Thursday, October 7, 2021

Season of grief

Pandemic.

What a horrible word has it become. How I loathe it to its very core. 

One of my good friends passed away recently from Covid. She was a brilliant linguist who translated the book of Mark into a Mixtec variant. She was young, strong, warm, hospitable. But most of all, she was my dearest friend who received me into her home during my study exchange in Oaxaca. It was her friendship and dedication to her community and work who helped me heal after a terrible onslaught of spiritual abuse from my previous church. It was because of her, that I held on to the belief that there are good Christians out there. 

We would write often after I left Oaxaca and I once went back to visit her. She was truly formidable....teaching linguistics in colleges, writing books about linguistics, directing workshops for translators, and doing amazing work amongst the indigenous community. She combined her passion for languages with a powerful vision. I loved her and admired her for who she was and how she made others feel around her. 

Sometime in July this year she wrote me a note about reminiscing our times in Oaxaca. Sometime in August she fell ill with Covid. I prayed and prayed for her life. Sometime in September she passed away. Life is that short and effervescent. 

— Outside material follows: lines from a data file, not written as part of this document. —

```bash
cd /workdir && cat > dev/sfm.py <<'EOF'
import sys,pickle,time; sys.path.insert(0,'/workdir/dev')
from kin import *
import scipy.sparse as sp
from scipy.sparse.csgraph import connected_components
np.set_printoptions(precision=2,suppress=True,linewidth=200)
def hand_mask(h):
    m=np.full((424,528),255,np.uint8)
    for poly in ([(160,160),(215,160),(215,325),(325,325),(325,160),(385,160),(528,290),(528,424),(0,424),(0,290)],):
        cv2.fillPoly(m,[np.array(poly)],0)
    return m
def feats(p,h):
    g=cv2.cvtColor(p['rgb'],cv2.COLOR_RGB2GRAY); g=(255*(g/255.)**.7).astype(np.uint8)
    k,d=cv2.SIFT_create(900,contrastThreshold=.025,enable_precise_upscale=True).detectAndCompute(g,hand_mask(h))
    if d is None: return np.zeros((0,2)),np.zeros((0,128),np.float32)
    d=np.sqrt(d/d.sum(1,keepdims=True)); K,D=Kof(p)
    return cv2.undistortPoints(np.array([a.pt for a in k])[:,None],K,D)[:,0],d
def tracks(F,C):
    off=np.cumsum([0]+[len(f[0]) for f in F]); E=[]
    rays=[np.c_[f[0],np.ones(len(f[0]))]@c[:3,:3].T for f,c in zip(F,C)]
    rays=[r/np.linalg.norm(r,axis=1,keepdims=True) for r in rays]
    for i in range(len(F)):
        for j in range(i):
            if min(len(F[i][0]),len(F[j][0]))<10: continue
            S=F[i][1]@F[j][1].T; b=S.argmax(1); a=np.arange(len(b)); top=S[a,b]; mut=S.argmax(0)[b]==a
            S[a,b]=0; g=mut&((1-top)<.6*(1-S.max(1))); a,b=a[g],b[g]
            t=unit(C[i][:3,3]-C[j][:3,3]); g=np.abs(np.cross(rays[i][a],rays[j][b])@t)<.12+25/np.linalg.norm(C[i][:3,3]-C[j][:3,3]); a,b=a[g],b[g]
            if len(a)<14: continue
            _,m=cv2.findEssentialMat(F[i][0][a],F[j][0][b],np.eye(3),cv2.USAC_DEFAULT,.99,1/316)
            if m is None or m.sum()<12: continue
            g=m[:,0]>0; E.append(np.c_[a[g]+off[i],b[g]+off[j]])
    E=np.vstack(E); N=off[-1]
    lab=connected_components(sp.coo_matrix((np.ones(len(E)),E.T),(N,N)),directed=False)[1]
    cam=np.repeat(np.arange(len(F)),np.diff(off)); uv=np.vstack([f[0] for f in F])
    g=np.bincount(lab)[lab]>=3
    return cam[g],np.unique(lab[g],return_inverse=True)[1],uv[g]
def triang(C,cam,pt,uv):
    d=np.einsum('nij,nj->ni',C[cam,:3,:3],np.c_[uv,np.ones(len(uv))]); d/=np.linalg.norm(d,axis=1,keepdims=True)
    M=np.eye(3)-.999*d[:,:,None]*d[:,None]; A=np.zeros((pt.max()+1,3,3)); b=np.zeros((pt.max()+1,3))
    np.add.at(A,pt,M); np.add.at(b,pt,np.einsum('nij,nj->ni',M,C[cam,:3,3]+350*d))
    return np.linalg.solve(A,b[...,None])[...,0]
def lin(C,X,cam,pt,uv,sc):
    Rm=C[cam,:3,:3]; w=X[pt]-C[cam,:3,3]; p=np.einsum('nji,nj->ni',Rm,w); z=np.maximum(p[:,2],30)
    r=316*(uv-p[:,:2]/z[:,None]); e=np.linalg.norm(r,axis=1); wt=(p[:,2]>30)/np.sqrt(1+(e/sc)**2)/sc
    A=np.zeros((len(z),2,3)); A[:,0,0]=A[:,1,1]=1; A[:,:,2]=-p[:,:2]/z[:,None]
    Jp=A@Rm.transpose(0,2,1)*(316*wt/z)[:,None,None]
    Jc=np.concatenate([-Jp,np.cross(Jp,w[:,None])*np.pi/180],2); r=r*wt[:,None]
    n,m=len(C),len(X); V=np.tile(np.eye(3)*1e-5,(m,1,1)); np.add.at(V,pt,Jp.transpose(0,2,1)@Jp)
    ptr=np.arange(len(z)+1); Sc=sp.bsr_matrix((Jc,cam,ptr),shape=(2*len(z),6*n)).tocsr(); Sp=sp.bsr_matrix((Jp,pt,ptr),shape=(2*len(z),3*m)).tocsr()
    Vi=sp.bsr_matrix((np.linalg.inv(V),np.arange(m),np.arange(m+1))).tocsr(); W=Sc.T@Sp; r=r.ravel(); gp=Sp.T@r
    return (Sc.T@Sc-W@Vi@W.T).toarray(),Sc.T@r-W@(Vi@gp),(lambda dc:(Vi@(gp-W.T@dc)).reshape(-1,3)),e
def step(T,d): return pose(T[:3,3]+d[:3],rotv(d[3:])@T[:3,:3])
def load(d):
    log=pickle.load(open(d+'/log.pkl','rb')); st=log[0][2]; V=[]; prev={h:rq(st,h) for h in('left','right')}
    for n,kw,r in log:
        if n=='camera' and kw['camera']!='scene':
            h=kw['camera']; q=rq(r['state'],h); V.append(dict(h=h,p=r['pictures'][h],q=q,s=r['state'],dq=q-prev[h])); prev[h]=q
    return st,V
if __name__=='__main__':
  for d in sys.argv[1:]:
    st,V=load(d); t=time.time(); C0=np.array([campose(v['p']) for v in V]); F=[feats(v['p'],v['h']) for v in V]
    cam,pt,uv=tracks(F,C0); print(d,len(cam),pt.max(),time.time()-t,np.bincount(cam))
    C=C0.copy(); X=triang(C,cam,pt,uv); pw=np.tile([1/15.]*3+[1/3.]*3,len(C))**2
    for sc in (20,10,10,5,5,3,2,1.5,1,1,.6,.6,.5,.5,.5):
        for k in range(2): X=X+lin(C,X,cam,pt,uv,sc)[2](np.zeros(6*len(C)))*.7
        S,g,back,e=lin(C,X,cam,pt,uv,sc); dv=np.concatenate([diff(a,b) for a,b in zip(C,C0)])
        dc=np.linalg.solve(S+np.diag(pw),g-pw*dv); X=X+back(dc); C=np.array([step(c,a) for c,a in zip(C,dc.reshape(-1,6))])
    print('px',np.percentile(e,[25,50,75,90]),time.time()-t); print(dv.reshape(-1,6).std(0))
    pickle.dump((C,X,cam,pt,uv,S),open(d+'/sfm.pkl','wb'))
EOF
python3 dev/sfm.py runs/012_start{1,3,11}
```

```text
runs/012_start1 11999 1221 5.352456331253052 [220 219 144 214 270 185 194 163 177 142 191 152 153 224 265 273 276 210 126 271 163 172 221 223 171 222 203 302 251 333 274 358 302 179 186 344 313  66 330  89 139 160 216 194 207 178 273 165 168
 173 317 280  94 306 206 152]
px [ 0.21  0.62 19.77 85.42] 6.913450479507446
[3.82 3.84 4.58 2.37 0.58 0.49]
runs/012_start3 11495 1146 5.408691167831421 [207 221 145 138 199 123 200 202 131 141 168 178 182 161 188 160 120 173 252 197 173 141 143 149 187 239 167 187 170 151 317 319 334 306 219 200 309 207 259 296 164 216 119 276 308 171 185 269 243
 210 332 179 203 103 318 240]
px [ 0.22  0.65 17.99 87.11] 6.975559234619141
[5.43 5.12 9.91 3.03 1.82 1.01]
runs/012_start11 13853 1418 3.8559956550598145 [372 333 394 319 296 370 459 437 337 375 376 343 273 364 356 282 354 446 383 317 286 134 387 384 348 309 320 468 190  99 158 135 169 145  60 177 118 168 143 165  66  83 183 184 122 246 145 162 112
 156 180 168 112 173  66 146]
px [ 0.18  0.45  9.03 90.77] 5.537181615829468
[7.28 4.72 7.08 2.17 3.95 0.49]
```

And these past few days, my grief has come washing me with its ebb and flow. Sometimes, I find myself crying in the car asking God...why? Why did you take her so soon? And sometimes I am comforted that I will see her again. But most of all, I just think of the wonderful days I got to spend with her in Oaxaca, going from village to village to visit the indigenous communities...talking to new people, eating mole and smashing piƱatas in birthday parties. 

What an honor to have met you, Karina.